Он беседовал о тайнах точных наук с Лукой Пачоли, тесно общался с Бартоломео Веспуччи, тоже математиком, племянником великого Америго Веспуччи. А бывало, что ходил в гости к уважаемым людям – банкирам и нобилям, магистрам и купцам, а также посещал собрания художников, в том числе – по боттеге Верроккьо.
Но договор был подписан и его условий надо было придерживаться. Поэтому Леонардо лихорадочно расписывает стену, идя снизу вверх. По окончании каждого дня он разжигает огонь, чтобы просушить краски на стене.
Работа продвигалась успешно, но однажды вечером, когда он расписывал почти самый верх стены, пламя не смогло просушить краски. Стена упрямо не хотела держать те краски, которыми он писал картину. Фреска осыпалась, едва успев подсохнуть. Эх, дедушка Плиний! Плохи твои шутки! Либо что-то в твоих записях не так! Обеспокоившись, Леонардо велел бросить в огонь побольше дров, чтобы пламя достигло верха. Но вдруг краска поползла вниз, заливая и разрушая уже просохшую часть фрески. Напрасно ученики бросали в огонь новые дрова, а затем и скамьи, и стулья – все, что только попадалось под руку. Ничто не могло помочь, и из-за слишком сильного пламени уже написанная нижняя часть фрески разбухла, а разноцветные слои краски сверху, подобно вулканической лаве, обрушивались вниз, уничтожая все, что еще уцелело. Леонардо в отсветах огня молча, окаменев, смотрел, как гибнет его творение. Он был в отчаянии от осознания того, что битва им проиграна. Заперевшись у себя в доме, он на какое-то время перестал общаться с внешним миром.

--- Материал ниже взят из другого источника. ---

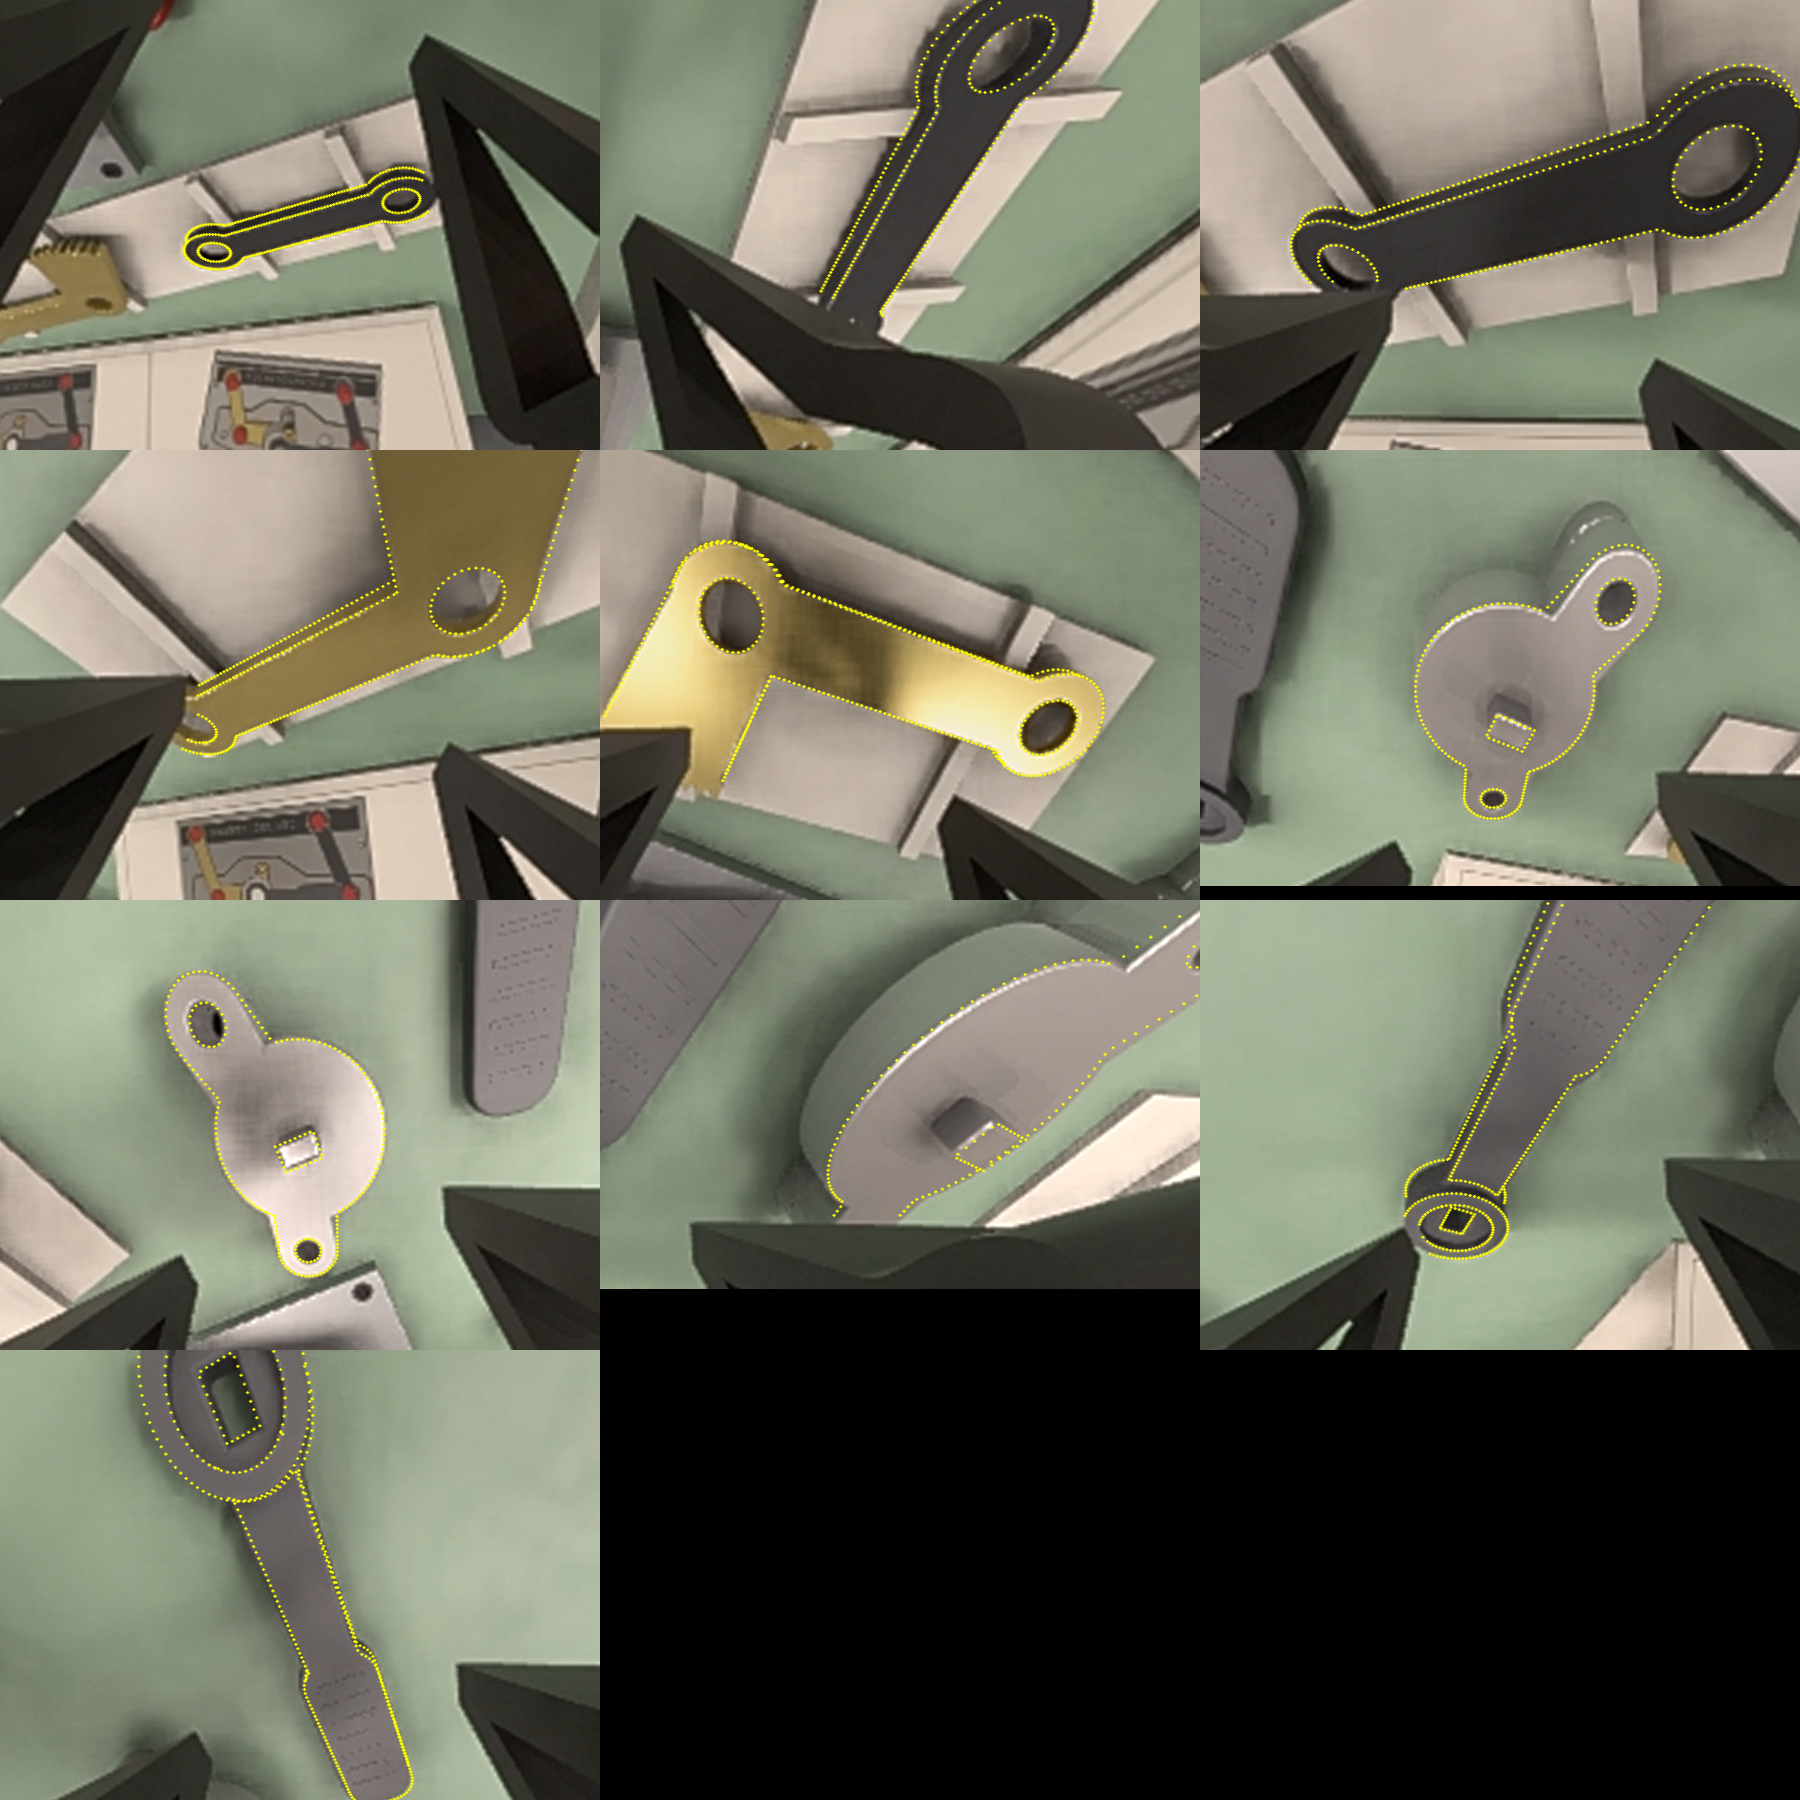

– Не печальтесь, маэстро Леонардо, иногда провидение не благоволит нам. Но ваши картоны были превосходны! – поддерживал его Макиавелли, который пришел навестить старого друга.
– А что же Микеланджело?
– А у него даже не было времени начать работу над фреской. Юлий II, новый папа, затребовал его в Рим для выполнения некоего заказа – судя по всему, какой-то гробницы…
В течение еще некоторого времени Леонардо почти не прикасался к кисти. Его вновь увлекли мысли о строительстве летательного аппарата. Но Зороастро, чья спина по-прежнему временами ныла после падения с высоты, неустанно напоминал ему о том печальном опыте в Милане. Таким образом, живописью он занимался всё меньше, вежливо и почтительно отклоняя заказы.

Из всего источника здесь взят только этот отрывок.